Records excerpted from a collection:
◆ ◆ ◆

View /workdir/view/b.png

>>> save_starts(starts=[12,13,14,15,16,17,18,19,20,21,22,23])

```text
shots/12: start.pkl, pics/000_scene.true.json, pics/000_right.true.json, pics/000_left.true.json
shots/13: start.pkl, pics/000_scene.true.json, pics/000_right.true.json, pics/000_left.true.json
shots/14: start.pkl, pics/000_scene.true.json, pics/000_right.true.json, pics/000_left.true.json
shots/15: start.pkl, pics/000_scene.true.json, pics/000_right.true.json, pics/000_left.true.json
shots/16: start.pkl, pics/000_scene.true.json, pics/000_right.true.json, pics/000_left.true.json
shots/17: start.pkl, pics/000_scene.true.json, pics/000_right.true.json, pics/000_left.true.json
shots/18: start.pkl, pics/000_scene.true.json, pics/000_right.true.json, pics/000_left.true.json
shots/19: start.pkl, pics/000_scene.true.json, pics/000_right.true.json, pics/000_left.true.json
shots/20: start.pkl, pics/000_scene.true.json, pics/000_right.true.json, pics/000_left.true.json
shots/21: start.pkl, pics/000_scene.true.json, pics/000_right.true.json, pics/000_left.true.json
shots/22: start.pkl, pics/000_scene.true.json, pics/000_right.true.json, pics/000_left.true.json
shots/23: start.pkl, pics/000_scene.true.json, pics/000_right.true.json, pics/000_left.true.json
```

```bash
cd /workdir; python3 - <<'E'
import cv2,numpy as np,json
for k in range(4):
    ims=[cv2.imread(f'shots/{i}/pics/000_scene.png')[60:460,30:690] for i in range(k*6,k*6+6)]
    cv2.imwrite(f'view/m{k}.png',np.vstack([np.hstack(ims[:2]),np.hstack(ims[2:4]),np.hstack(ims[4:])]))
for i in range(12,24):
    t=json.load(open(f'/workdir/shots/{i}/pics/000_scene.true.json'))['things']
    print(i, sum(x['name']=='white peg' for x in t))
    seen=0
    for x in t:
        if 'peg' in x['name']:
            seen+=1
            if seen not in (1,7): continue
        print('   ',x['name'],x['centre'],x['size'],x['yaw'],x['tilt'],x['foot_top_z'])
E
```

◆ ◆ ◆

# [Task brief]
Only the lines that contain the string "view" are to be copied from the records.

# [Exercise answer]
View /workdir/view/b.png
    cv2.imwrite(f'view/m{k}.png',np.vstack([np.hstack(ims[:2]),np.hstack(ims[2:4]),np.hstack(ims[4:])]))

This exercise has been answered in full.